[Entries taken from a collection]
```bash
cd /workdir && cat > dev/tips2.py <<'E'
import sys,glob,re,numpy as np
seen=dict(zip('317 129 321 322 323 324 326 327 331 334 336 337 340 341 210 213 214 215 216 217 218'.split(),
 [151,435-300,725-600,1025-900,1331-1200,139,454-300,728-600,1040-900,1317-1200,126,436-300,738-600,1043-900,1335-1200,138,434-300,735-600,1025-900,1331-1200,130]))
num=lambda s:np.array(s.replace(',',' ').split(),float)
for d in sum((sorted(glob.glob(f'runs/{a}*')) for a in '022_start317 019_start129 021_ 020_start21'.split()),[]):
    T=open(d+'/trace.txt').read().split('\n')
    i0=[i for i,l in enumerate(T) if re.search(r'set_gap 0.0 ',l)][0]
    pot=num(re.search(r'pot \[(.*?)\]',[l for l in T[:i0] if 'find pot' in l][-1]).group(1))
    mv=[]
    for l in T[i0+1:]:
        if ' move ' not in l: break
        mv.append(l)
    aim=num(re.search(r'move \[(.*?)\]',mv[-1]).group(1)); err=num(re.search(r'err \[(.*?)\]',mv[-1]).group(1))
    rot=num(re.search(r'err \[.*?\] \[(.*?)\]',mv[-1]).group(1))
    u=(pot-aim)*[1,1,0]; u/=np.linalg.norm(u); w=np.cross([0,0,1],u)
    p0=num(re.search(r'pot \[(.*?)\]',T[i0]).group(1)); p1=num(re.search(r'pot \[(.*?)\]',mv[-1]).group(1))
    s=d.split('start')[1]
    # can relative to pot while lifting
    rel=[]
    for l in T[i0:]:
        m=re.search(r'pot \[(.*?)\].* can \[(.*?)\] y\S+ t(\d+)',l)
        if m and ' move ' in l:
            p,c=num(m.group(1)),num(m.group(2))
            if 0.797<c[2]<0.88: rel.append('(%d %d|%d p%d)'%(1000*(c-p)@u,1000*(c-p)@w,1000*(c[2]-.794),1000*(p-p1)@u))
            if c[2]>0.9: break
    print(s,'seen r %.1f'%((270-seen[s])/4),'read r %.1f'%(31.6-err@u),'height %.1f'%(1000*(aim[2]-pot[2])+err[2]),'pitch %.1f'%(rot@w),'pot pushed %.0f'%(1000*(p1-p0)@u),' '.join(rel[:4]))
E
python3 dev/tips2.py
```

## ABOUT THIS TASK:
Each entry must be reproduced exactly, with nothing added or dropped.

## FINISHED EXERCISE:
```bash
cd /workdir && cat > dev/tips2.py <<'E'
import sys,glob,re,numpy as np
seen=dict(zip('317 129 321 322 323 324 326 327 331 334 336 337 340 341 210 213 214 215 216 217 218'.split(),
 [151,435-300,725-600,1025-900,1331-1200,139,454-300,728-600,1040-900,1317-1200,126,436-300,738-600,1043-900,1335-1200,138,434-300,735-600,1025-900,1331-1200,130]))
num=lambda s:np.array(s.replace(',',' ').split(),float)
for d in sum((sorted(glob.glob(f'runs/{a}*')) for a in '022_start317 019_start129 021_ 020_start21'.split()),[]):
    T=open(d+'/trace.txt').read().split('\n')
    i0=[i for i,l in enumerate(T) if re.search(r'set_gap 0.0 ',l)][0]
    pot=num(re.search(r'pot \[(.*?)\]',[l for l in T[:i0] if 'find pot' in l][-1]).group(1))
    mv=[]
    for l in T[i0+1:]:
        if ' move ' not in l: break
        mv.append(l)
    aim=num(re.search(r'move \[(.*?)\]',mv[-1]).group(1)); err=num(re.search(r'err \[(.*?)\]',mv[-1]).group(1))
    rot=num(re.search(r'err \[.*?\] \[(.*?)\]',mv[-1]).group(1))
    u=(pot-aim)*[1,1,0]; u/=np.linalg.norm(u); w=np.cross([0,0,1],u)
    p0=num(re.search(r'pot \[(.*?)\]',T[i0]).group(1)); p1=num(re.search(r'pot \[(.*?)\]',mv[-1]).group(1))
    s=d.split('start')[1]
    # can relative to pot while lifting
    rel=[]
    for l in T[i0:]:
        m=re.search(r'pot \[(.*?)\].* can \[(.*?)\] y\S+ t(\d+)',l)
        if m and ' move ' in l:
            p,c=num(m.group(1)),num(m.group(2))
            if 0.797<c[2]<0.88: rel.append('(%d %d|%d p%d)'%(1000*(c-p)@u,1000*(c-p)@w,1000*(c[2]-.794),1000*(p-p1)@u))
            if c[2]>0.9: break
    print(s,'seen r %.1f'%((270-seen[s])/4),'read r %.1f'%(31.6-err@u),'height %.1f'%(1000*(aim[2]-pot[2])+err[2]),'pitch %.1f'%(rot@w),'pot pushed %.0f'%(1000*(p1-p0)@u),' '.join(rel[:4]))
E
python3 dev/tips2.py
```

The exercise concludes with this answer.